A power supply is an electrical device that provides an electrical current to a load. It is also known as an electric power converter and can be either a separate load or fabricated into an appliance. It can provide voltage and current that is tailored to the demands of a specific load. There are several types of power supplies.
Overvoltage protection is an important component of any power supply and is critical to the safety of your electronic equipment. Overvoltage can result in damaging spikes of current that must be detected and diverted away from your equipment. Overvoltage events can also occur from non-power supply failures such as user errors, short circuits, and switch errors. Regardless of the cause, it is essential that the protection circuit can differentiate between normal voltage fluctuations and transient events.
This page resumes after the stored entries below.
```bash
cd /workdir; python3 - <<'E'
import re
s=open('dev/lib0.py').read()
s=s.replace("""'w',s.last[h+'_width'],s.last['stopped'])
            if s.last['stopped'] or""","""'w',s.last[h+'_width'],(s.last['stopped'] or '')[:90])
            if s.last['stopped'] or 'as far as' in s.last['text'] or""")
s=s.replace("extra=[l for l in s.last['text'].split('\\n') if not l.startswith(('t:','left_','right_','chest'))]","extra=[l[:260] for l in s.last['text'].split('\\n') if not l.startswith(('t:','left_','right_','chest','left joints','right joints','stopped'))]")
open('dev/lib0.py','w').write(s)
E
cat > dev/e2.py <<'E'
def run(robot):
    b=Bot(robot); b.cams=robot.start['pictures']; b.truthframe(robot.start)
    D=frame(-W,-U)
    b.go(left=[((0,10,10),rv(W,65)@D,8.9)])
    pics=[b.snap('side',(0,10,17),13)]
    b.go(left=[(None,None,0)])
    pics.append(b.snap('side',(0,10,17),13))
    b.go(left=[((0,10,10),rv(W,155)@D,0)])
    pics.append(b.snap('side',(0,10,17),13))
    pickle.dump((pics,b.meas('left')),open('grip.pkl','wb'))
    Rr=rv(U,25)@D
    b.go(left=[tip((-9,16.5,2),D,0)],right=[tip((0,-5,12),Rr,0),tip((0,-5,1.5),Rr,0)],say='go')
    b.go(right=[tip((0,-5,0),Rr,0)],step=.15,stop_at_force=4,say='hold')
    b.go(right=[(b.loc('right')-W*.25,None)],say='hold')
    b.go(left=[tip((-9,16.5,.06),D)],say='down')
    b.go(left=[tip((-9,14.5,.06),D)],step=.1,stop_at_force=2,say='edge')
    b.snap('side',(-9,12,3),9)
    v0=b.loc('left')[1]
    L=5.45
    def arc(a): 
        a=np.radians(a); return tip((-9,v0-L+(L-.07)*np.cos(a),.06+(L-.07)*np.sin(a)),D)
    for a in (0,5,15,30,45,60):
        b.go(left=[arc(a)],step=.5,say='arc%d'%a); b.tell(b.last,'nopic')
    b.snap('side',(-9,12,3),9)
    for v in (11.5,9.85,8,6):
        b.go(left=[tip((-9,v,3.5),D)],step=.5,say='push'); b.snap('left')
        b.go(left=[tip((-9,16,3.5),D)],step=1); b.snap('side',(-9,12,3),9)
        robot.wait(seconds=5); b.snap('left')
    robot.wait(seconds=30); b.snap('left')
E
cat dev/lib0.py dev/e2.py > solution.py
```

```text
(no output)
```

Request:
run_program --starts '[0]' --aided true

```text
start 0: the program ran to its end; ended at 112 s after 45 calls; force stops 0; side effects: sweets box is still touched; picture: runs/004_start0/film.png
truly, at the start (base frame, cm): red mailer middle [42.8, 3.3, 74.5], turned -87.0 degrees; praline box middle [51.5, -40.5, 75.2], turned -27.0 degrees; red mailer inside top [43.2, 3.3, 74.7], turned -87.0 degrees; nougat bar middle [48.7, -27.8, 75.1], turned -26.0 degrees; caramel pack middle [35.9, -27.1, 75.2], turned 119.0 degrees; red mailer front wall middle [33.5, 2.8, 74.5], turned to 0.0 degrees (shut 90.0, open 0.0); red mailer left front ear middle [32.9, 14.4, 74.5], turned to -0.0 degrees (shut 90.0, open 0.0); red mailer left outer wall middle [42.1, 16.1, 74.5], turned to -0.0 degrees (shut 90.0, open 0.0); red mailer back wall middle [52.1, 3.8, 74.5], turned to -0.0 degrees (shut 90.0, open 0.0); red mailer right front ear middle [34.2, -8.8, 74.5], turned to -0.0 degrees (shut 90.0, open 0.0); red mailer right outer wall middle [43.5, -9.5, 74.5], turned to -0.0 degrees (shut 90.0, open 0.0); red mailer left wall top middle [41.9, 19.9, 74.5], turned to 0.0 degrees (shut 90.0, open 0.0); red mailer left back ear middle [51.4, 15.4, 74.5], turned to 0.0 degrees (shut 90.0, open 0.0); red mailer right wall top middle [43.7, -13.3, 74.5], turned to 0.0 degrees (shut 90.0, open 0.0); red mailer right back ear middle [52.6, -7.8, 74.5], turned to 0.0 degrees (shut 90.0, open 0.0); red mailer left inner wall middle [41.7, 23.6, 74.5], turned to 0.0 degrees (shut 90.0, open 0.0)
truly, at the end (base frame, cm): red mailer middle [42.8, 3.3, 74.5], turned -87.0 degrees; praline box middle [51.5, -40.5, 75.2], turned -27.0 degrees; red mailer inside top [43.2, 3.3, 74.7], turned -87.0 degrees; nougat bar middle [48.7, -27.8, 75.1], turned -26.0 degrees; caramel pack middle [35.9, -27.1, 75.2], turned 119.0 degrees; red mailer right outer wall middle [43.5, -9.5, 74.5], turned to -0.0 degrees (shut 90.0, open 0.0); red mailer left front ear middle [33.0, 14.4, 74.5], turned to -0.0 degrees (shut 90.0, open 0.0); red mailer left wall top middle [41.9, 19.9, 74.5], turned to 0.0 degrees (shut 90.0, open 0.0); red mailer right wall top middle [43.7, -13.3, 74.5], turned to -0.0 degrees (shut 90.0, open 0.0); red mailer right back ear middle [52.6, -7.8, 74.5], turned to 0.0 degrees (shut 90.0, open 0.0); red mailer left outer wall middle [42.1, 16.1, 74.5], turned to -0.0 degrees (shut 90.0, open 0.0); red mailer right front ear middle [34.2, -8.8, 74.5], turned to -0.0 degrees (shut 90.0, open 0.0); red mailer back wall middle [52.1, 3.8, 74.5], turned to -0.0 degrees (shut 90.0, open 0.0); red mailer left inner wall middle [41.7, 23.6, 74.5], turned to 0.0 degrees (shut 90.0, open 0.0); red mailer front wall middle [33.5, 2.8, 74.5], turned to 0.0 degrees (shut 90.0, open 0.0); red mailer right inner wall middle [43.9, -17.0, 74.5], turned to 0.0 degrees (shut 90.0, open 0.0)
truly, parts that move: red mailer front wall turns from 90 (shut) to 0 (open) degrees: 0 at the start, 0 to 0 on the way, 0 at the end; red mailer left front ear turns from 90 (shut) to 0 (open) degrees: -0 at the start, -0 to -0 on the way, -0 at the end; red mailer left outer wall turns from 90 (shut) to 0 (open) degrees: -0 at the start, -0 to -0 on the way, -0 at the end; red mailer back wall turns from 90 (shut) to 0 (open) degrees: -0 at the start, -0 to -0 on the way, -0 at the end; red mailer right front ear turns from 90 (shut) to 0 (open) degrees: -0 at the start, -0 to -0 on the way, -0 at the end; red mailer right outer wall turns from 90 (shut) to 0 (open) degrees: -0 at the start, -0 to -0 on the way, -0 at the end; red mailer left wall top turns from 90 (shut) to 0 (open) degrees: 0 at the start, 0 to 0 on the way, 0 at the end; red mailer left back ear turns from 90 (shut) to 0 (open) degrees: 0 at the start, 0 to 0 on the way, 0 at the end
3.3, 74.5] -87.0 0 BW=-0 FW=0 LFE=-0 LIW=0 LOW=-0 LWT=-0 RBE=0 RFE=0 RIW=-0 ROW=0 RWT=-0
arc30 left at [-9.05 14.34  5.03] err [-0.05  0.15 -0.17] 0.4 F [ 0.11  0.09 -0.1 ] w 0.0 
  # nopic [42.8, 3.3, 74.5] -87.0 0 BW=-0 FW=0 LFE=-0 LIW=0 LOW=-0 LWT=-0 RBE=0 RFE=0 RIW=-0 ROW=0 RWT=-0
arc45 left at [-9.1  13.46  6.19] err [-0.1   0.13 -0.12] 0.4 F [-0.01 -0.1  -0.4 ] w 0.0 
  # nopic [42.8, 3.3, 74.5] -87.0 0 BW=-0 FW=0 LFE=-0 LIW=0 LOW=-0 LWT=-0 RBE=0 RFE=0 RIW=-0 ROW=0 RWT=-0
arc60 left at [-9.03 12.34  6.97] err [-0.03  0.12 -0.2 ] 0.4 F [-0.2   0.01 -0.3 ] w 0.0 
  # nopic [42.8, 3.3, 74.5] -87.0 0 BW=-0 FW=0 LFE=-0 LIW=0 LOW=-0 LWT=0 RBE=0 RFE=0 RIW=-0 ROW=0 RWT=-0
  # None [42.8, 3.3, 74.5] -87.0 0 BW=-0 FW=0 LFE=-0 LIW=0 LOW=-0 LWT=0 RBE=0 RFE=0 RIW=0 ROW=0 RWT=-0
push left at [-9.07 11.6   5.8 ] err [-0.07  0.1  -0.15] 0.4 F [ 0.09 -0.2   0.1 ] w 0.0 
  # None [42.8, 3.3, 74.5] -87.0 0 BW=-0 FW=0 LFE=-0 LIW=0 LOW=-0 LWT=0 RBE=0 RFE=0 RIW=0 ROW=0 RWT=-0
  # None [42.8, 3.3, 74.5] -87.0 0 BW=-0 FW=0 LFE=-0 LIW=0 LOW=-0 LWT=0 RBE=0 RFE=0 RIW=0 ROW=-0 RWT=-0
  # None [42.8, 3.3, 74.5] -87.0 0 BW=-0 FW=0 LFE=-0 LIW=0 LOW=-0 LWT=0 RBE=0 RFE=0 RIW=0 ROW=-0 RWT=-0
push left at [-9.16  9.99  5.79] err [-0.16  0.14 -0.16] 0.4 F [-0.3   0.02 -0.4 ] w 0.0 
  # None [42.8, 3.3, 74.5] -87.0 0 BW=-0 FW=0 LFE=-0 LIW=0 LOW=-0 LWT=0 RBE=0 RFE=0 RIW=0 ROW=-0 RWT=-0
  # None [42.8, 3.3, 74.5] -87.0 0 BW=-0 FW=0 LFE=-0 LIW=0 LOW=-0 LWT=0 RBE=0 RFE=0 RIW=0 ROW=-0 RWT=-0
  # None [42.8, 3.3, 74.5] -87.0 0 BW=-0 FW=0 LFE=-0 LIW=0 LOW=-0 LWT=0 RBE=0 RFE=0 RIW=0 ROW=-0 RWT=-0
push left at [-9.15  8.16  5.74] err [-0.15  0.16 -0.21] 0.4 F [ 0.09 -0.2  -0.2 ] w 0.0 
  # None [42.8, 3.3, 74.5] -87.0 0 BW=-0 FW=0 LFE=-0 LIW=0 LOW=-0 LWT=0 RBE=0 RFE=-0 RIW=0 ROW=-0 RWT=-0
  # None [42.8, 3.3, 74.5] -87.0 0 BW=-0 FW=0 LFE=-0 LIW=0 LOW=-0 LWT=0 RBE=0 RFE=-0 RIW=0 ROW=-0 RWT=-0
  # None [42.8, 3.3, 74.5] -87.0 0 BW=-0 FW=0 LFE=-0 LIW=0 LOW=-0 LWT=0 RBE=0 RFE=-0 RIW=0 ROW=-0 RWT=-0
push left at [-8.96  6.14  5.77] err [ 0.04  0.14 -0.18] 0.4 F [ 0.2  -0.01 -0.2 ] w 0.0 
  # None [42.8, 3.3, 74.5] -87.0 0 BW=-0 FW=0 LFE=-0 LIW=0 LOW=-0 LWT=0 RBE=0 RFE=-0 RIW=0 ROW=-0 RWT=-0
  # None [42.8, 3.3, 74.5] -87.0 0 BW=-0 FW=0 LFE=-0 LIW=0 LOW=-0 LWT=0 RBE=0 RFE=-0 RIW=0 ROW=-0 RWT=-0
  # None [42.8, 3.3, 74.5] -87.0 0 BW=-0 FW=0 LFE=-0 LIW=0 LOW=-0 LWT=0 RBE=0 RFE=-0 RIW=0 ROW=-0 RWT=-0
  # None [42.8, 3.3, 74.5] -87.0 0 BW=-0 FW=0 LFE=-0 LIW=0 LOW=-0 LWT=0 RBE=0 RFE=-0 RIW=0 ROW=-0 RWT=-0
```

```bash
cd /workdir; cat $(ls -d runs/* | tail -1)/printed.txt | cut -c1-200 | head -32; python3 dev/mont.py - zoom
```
The best way to protect electronics from the harmful effects of electrical overvoltage is to use a transient voltage suppressor. These are commonly used in electronic appliances and are comprised of a large junction Zener diode or metal-oxide varister. These devices have fast response times and high pulse-power capabilities. They can also prevent the damage caused by output-voltage spikes in power supplies.
Overvoltage protection is important because it monitors the voltage level in power supplies and can take appropriate action to return the system to good operating conditions. This can include generating an alarm or trip circuit breakers. It can also monitor phase-to-phase and phase-to-neutral voltages. This type of protection is important for the safe operation of your installation, particularly in the case of critical situations.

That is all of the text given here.